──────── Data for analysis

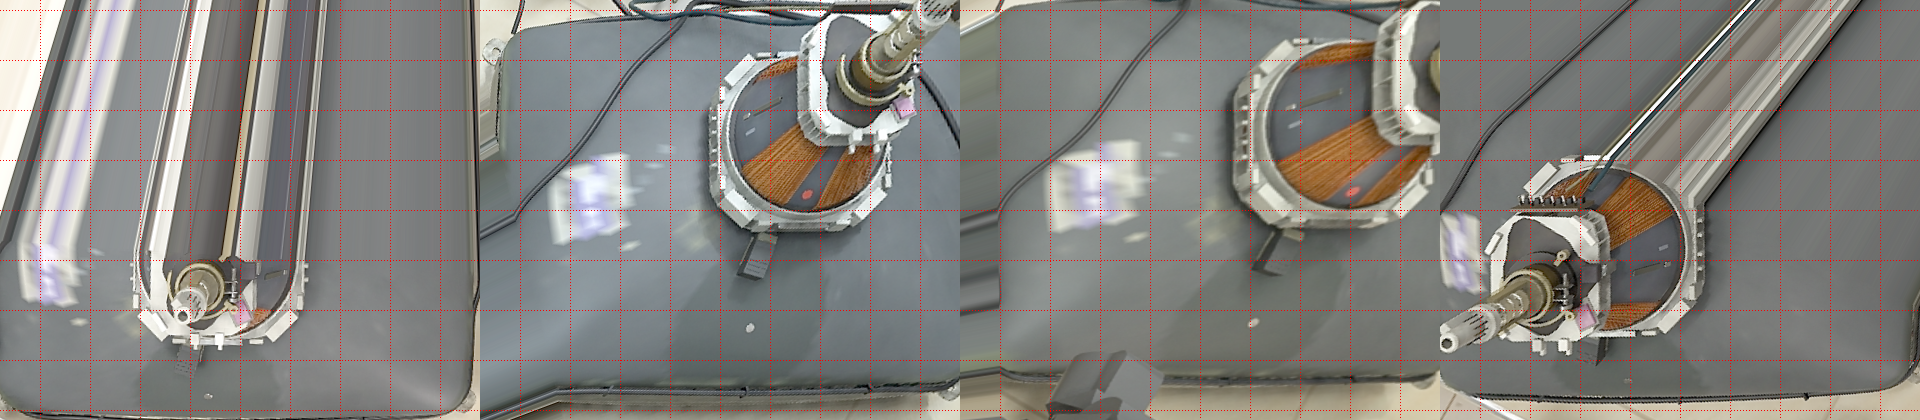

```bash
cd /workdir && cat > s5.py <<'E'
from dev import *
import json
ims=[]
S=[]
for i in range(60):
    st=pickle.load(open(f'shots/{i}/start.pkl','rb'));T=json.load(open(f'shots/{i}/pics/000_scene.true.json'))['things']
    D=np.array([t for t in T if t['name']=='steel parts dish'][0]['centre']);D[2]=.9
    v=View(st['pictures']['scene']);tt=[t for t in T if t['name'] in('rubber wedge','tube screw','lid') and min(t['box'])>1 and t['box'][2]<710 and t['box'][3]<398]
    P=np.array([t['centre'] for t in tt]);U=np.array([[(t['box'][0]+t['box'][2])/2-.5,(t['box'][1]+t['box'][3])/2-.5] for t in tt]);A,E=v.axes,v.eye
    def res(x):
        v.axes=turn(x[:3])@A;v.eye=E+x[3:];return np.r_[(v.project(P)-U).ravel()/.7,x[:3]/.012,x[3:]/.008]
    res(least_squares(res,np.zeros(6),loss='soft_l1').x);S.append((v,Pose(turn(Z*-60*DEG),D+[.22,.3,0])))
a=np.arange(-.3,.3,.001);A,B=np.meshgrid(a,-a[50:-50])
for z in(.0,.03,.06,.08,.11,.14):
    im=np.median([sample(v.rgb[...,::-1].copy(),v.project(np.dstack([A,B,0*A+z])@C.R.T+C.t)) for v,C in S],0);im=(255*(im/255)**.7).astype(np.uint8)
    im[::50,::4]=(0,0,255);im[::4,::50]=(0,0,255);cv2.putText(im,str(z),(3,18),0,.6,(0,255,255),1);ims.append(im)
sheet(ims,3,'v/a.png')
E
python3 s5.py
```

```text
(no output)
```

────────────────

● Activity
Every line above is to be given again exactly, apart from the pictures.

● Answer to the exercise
```bash
cd /workdir && cat > s5.py <<'E'
from dev import *
import json
ims=[]
S=[]
for i in range(60):
    st=pickle.load(open(f'shots/{i}/start.pkl','rb'));T=json.load(open(f'shots/{i}/pics/000_scene.true.json'))['things']
    D=np.array([t for t in T if t['name']=='steel parts dish'][0]['centre']);D[2]=.9
    v=View(st['pictures']['scene']);tt=[t for t in T if t['name'] in('rubber wedge','tube screw','lid') and min(t['box'])>1 and t['box'][2]<710 and t['box'][3]<398]
    P=np.array([t['centre'] for t in tt]);U=np.array([[(t['box'][0]+t['box'][2])/2-.5,(t['box'][1]+t['box'][3])/2-.5] for t in tt]);A,E=v.axes,v.eye
    def res(x):
        v.axes=turn(x[:3])@A;v.eye=E+x[3:];return np.r_[(v.project(P)-U).ravel()/.7,x[:3]/.012,x[3:]/.008]
    res(least_squares(res,np.zeros(6),loss='soft_l1').x);S.append((v,Pose(turn(Z*-60*DEG),D+[.22,.3,0])))
a=np.arange(-.3,.3,.001);A,B=np.meshgrid(a,-a[50:-50])
for z in(.0,.03,.06,.08,.11,.14):
    im=np.median([sample(v.rgb[...,::-1].copy(),v.project(np.dstack([A,B,0*A+z])@C.R.T+C.t)) for v,C in S],0);im=(255*(im/255)**.7).astype(np.uint8)
    im[::50,::4]=(0,0,255);im[::4,::50]=(0,0,255);cv2.putText(im,str(z),(3,18),0,.6,(0,255,255),1);ims.append(im)
sheet(ims,3,'v/a.png')
E
python3 s5.py
```

```text
(no output)
```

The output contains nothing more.